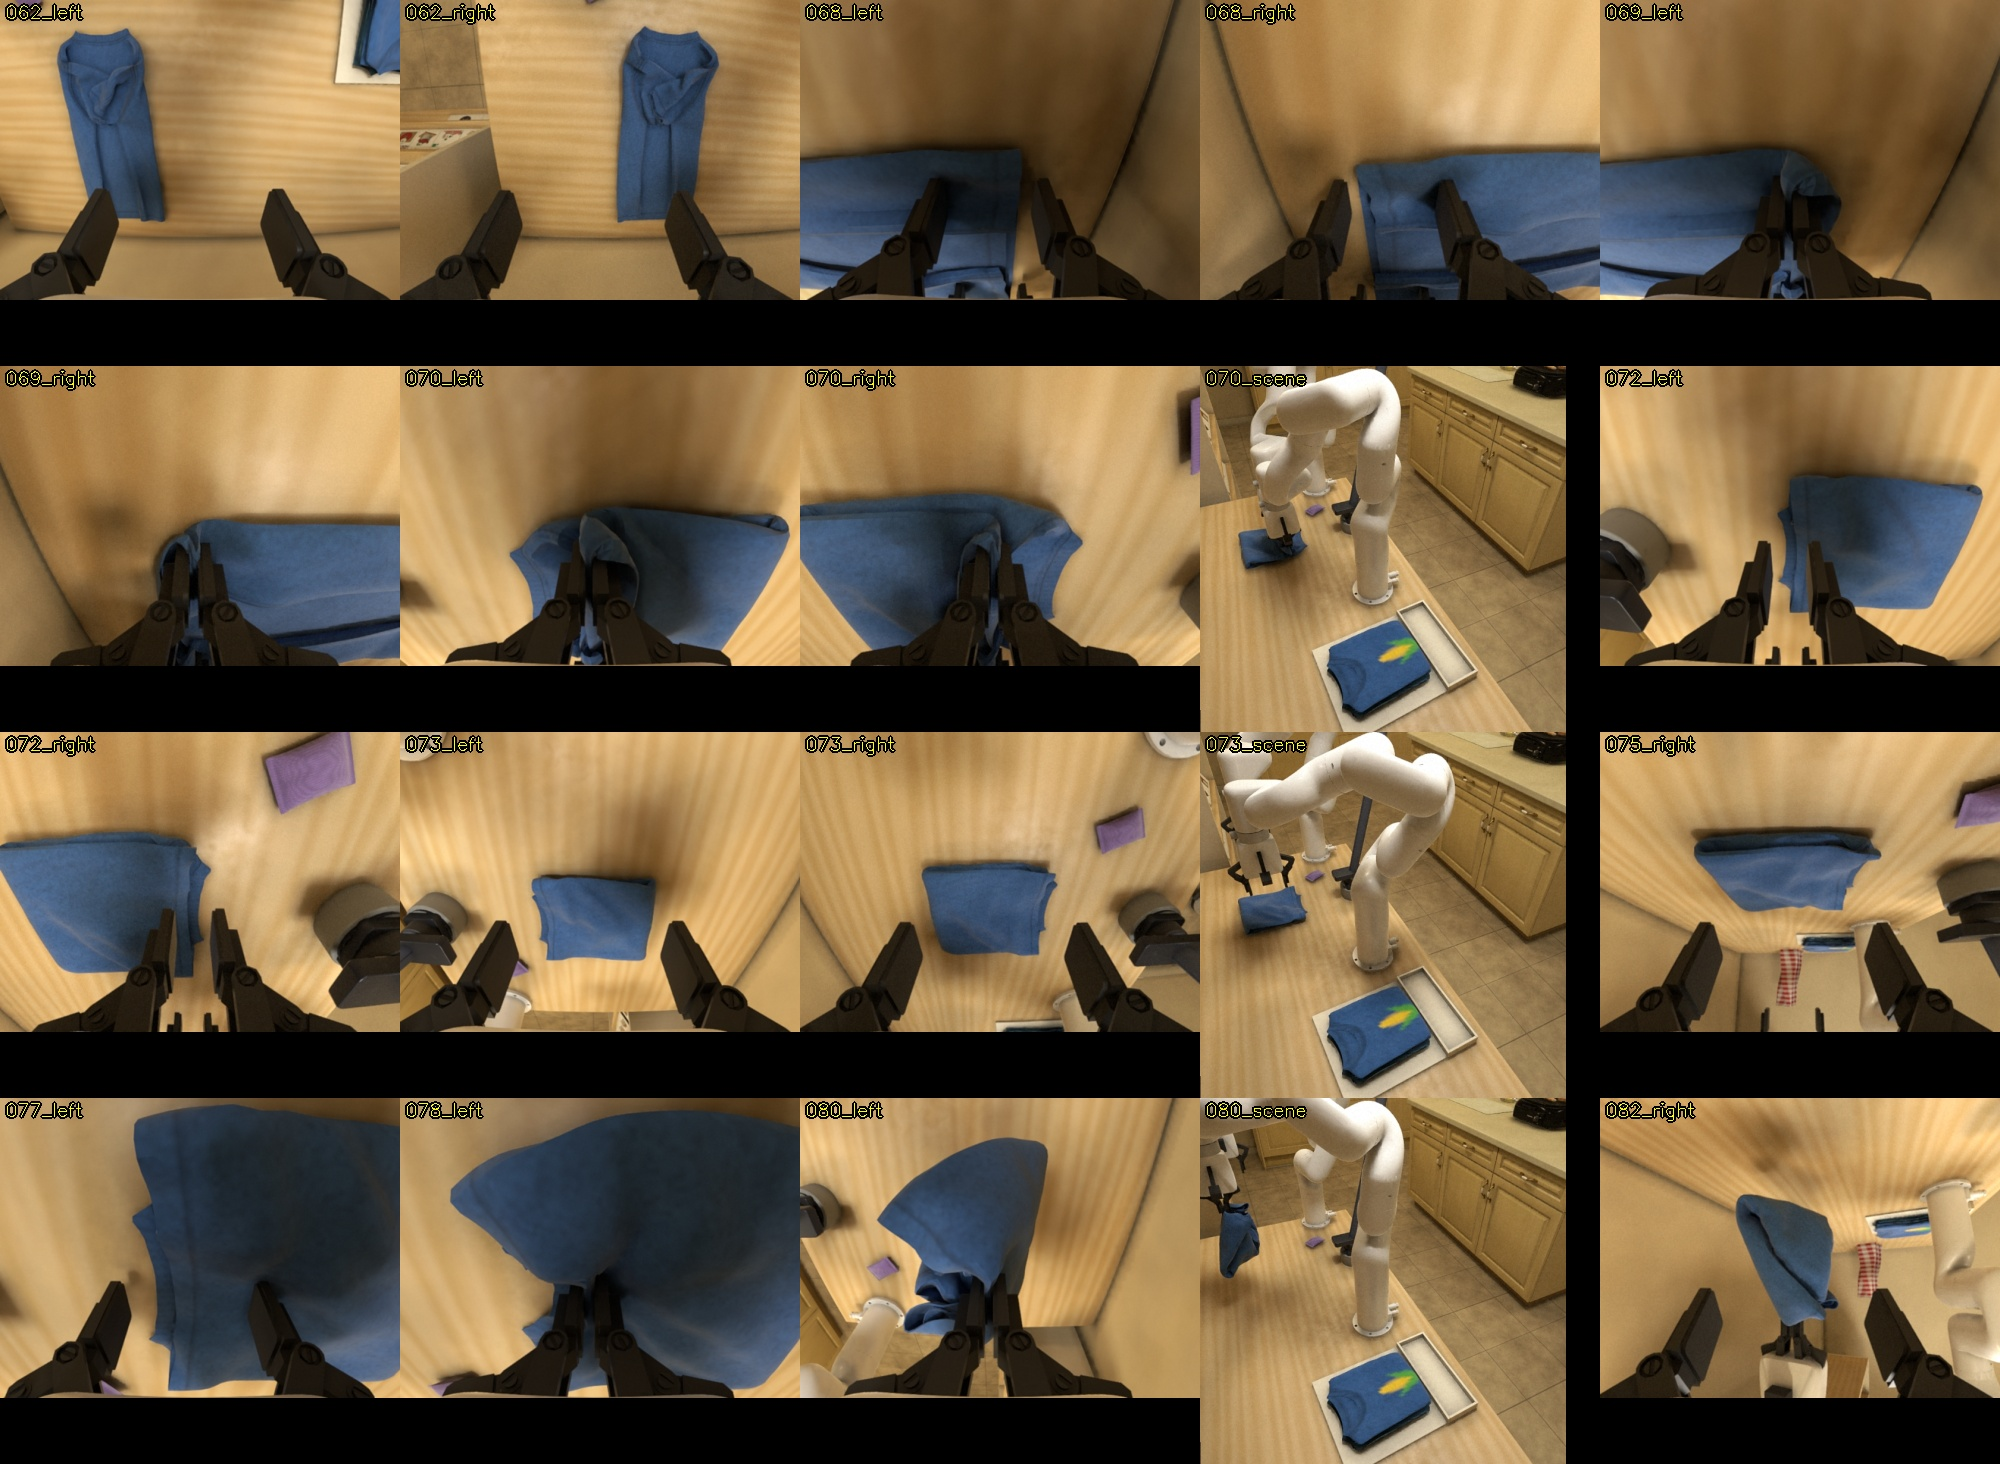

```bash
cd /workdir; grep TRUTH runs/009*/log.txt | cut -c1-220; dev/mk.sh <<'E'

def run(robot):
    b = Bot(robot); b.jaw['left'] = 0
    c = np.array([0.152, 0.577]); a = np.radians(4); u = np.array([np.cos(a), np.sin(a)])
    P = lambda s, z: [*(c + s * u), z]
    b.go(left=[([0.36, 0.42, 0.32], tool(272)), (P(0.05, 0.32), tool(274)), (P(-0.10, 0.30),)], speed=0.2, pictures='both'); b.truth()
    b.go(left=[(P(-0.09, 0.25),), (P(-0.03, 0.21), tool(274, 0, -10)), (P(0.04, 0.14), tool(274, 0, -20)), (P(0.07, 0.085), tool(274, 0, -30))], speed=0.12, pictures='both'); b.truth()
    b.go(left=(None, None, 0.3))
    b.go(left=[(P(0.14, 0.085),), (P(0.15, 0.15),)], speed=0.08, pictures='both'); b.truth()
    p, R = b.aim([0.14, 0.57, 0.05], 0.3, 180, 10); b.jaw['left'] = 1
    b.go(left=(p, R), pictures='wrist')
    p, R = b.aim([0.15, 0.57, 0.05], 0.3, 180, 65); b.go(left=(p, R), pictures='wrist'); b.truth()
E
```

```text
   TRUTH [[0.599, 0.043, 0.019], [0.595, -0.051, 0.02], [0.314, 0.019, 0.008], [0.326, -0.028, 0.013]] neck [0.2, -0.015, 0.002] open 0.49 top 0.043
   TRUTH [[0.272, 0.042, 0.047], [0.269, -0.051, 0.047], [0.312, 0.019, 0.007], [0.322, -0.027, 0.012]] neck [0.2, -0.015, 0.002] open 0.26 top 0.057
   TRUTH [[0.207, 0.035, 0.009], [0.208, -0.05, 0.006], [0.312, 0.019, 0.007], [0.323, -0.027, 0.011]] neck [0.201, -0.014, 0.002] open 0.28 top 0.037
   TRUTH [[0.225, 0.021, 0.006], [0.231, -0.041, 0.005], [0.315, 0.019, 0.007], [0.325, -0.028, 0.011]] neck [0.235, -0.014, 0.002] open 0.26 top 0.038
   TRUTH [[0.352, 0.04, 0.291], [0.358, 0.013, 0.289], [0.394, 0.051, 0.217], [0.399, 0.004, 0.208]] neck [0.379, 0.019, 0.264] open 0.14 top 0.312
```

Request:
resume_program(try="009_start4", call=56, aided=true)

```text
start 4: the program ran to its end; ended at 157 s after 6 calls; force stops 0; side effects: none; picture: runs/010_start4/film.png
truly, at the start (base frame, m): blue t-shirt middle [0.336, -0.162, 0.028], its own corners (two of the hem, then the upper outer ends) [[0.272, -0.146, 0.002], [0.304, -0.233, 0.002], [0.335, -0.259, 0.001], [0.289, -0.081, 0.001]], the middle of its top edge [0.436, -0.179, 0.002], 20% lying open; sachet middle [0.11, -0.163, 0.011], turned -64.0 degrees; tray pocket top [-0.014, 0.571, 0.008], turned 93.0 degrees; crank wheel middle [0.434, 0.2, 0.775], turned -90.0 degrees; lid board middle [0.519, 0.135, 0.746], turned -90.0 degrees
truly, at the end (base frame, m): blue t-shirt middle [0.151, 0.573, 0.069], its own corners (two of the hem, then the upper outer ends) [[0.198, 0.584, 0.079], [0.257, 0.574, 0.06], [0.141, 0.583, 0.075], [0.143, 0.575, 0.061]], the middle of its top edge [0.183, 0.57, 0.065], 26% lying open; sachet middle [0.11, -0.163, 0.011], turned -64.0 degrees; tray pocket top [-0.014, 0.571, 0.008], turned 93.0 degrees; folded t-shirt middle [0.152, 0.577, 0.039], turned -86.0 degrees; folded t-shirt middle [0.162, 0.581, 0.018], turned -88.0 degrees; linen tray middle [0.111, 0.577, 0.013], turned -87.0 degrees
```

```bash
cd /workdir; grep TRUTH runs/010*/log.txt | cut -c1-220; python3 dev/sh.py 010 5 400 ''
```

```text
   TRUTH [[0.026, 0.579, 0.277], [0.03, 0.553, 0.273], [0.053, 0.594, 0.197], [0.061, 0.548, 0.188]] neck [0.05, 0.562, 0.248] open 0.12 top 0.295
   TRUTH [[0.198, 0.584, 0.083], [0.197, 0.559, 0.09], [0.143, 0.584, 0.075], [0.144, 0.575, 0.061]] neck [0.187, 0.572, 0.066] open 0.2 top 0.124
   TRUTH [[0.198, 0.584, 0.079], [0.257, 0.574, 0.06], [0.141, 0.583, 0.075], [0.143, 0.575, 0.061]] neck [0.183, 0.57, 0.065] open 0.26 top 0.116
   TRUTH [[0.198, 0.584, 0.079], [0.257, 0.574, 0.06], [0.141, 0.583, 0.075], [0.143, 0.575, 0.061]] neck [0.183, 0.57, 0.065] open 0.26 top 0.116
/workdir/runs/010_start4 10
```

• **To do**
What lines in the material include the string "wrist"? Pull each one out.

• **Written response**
    b.go(left=(p, R), pictures='wrist')
    p, R = b.aim([0.15, 0.57, 0.05], 0.3, 180, 65); b.go(left=(p, R), pictures='wrist'); b.truth()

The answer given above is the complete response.